Improving your relationships
If you want someone to change - stop trying to change them!
I’m not saying you are wrong to want someone to change. And it is true our desire for someone to change can come from our concern for others. We can worry about people for a whole range of reasons - maybe they drink too much, are not exercising, not eating healthily, are depressed - we want others to be ok.
Of course, often it is the case we find certain behaviour of other people difficult due to the feelings it brings up in us and we want them to change their behaviour so that we feel better. It might appear completely justified to want someone to stop being late, to put down their phones and listen when we are speaking to them, to remember dates that are important to us etc etc but the problem with wanting someone to change is that the other person will undoubtably feel under pressure and the thoughts that generates for them are likely to be negative. This begins a cycle of negative feelings and thoughts - and generally when people have negative thoughts and feelings it can be much harder to find the energy and positivity that enables change.
No matter the reason for us wanting someone to change, the fact is that we are not happy with them and they will feel defensive. If people think something they are doing is being judged, is creating disapproval it is likely the most immediate response will be to try and escape this uncomfortable attention.
What people often miss when they are unhappy with someone else, is their own immediate response will also be to try and escape this uncomfortable feeling and this is often done by trying to place blame.

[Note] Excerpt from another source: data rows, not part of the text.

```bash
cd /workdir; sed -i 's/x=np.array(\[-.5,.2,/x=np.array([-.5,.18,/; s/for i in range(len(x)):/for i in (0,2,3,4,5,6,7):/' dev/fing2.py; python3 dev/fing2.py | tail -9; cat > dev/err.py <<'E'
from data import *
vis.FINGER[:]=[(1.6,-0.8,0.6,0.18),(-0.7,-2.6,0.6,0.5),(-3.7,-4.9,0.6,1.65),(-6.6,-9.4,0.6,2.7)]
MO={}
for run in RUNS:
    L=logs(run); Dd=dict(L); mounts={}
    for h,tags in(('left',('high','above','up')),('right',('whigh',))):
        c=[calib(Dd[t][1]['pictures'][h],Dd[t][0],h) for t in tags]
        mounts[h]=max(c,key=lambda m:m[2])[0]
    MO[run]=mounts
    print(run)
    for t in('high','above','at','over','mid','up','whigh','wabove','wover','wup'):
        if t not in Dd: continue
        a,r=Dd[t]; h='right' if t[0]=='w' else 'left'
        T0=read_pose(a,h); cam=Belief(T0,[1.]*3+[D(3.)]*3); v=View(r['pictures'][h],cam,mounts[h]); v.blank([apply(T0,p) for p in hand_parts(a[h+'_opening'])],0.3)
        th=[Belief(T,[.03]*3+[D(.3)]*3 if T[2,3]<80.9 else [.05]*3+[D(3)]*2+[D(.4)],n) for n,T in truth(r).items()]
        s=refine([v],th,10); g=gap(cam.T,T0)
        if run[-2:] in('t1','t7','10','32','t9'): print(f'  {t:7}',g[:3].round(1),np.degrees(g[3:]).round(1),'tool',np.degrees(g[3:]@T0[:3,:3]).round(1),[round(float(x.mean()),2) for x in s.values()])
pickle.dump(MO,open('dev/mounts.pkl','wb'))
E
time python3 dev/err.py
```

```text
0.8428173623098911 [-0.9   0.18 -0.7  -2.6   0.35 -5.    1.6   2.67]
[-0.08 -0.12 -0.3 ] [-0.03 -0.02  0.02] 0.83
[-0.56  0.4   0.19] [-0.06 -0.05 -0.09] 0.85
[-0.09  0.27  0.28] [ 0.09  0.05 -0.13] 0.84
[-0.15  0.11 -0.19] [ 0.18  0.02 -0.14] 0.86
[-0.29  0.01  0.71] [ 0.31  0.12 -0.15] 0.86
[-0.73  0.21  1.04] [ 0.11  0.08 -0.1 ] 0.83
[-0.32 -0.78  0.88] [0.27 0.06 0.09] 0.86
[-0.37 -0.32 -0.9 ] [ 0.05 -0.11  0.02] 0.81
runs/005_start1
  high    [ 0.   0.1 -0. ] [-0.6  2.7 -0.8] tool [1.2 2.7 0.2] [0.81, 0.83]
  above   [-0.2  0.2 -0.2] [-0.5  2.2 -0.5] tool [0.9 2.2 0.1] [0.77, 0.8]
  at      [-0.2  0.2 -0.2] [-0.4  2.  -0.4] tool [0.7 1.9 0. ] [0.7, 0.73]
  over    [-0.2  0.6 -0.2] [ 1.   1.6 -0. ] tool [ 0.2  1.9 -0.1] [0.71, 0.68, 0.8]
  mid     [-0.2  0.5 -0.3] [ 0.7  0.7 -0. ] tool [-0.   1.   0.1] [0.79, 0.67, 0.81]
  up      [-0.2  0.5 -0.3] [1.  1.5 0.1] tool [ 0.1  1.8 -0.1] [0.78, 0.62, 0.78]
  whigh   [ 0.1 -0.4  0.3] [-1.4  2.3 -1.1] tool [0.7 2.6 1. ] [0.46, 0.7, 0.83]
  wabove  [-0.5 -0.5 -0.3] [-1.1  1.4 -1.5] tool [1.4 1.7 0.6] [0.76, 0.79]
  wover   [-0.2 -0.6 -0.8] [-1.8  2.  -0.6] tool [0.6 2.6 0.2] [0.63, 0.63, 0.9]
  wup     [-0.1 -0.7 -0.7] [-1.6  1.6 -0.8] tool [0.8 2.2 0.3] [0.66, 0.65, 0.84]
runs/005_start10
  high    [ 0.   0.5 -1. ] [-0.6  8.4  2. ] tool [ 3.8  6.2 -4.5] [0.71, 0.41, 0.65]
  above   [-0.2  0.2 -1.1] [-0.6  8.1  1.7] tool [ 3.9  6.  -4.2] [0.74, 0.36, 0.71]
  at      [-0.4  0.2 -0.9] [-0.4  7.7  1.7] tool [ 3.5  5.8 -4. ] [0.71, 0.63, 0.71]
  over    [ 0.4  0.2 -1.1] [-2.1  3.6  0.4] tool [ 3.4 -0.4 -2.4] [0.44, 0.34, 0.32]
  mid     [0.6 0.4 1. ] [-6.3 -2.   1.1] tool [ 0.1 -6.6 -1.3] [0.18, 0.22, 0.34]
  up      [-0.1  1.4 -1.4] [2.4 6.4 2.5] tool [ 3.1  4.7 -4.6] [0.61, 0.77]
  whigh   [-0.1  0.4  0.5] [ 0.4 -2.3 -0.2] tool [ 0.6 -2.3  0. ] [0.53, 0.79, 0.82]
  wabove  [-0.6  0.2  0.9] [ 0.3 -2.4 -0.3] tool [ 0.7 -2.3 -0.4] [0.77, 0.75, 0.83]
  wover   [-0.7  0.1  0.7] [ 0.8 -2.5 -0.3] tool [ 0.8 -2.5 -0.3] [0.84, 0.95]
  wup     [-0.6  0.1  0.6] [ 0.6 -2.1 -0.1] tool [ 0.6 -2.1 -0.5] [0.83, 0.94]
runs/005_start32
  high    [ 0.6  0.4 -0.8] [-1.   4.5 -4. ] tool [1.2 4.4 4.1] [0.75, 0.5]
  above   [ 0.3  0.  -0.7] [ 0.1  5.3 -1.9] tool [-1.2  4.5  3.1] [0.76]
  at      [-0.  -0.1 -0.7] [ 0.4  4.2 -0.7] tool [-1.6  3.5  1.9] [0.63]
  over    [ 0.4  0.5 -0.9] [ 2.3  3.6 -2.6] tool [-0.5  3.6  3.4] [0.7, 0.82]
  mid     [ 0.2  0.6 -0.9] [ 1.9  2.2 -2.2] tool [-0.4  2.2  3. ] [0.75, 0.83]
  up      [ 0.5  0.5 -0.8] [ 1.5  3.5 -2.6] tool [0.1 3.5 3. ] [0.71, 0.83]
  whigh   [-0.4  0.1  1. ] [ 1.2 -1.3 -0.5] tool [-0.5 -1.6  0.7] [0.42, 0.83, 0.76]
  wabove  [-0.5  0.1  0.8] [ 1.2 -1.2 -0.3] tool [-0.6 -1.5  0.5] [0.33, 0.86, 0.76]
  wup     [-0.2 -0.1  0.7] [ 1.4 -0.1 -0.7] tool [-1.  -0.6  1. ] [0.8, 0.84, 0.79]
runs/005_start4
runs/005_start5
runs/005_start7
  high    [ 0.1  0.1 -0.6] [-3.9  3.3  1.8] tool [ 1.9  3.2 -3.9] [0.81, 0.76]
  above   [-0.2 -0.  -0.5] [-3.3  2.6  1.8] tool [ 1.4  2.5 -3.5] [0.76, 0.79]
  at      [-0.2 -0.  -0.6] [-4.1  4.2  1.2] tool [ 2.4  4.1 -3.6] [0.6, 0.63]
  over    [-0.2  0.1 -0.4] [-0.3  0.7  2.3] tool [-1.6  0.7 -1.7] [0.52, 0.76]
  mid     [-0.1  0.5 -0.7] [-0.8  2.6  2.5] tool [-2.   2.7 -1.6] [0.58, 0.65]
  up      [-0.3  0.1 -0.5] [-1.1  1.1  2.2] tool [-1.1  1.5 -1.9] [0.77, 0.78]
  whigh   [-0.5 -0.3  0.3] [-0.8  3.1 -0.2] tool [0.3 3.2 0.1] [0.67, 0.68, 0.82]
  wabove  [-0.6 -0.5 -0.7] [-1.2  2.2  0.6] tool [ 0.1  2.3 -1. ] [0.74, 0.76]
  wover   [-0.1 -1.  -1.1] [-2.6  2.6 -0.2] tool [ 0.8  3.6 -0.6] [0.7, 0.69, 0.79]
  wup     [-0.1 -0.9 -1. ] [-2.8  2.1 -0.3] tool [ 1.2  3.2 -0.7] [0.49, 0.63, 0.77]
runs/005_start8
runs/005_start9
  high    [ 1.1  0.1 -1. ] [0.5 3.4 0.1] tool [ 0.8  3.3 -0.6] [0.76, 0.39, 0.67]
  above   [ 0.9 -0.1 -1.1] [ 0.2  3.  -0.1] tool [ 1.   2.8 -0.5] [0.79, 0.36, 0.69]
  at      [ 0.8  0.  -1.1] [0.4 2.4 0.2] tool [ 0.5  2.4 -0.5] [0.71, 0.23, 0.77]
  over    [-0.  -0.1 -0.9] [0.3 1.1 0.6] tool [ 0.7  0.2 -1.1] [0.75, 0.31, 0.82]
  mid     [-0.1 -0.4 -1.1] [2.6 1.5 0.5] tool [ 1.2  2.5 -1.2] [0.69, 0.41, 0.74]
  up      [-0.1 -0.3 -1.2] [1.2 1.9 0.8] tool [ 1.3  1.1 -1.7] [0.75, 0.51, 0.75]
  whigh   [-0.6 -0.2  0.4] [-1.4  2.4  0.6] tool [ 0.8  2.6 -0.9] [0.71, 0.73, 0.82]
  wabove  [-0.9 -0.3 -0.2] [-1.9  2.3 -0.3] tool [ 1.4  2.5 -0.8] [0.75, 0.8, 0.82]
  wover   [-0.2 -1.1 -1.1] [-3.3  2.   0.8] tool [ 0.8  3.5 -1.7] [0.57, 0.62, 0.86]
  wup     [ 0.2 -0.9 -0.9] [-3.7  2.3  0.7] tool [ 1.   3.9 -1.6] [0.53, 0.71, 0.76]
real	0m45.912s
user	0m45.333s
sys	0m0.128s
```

The placing of blame in relationships only tends to increase conflict and reduce the potential for better communication. Solutions become less likely as people become more entrenched in their own views of where blame lies and put more energy into creating bigger and better arguments as a way of defending themselves.
So what is the answer?
Well assuming you are not in an abusive relationship then the answer can be surprisingly simple!
Remember it is you that has the problem. No matter how tempting it is to blame the other person, whatever is going on matters to you and therefore it is your problem. The very best way to deal with the problem becomes the following question to ask yourself:
“What can I do so that I don’t keep feeling upset with them?”
Increasingly nowadays the suggestion is that if you find someone difficult you should tell them how you feel. That is often helpful if there has been a misunderstanding but if you are trying to get someone to change their behaviour you run the risk of being experienced as saying your feelings are more important than theirs.
So if talking hasn’t been helpful then what can you do yourself to prevent situations reoccurring? - Make changes for yourself!
For example, if you have a partner who is always late leaving the house and you get stressed because you end up having to run everywhere then you might decide that the easiest thing to do is to leave the house separately. Or if your partner behaves differently around certain friends and you feel uncomfortable that you don’t join those events. Or if someone you know always says something that leaves you feeling bad then stop seeing them.
At this point I wonder if you are feeling irritated, whether your thoughts are something like “why should I change?” The answer is simple, if you start doing things in such a way that you feel comfortable it will take the pressure of the other person. As a result, with them not feeling under pressure they are likely to start to think themselves about whether they might like to change things. For example, if you have started leaving the house early your partner might miss travelling to places with you and they will change not because you want them to but because they have found a reason to change for themselves!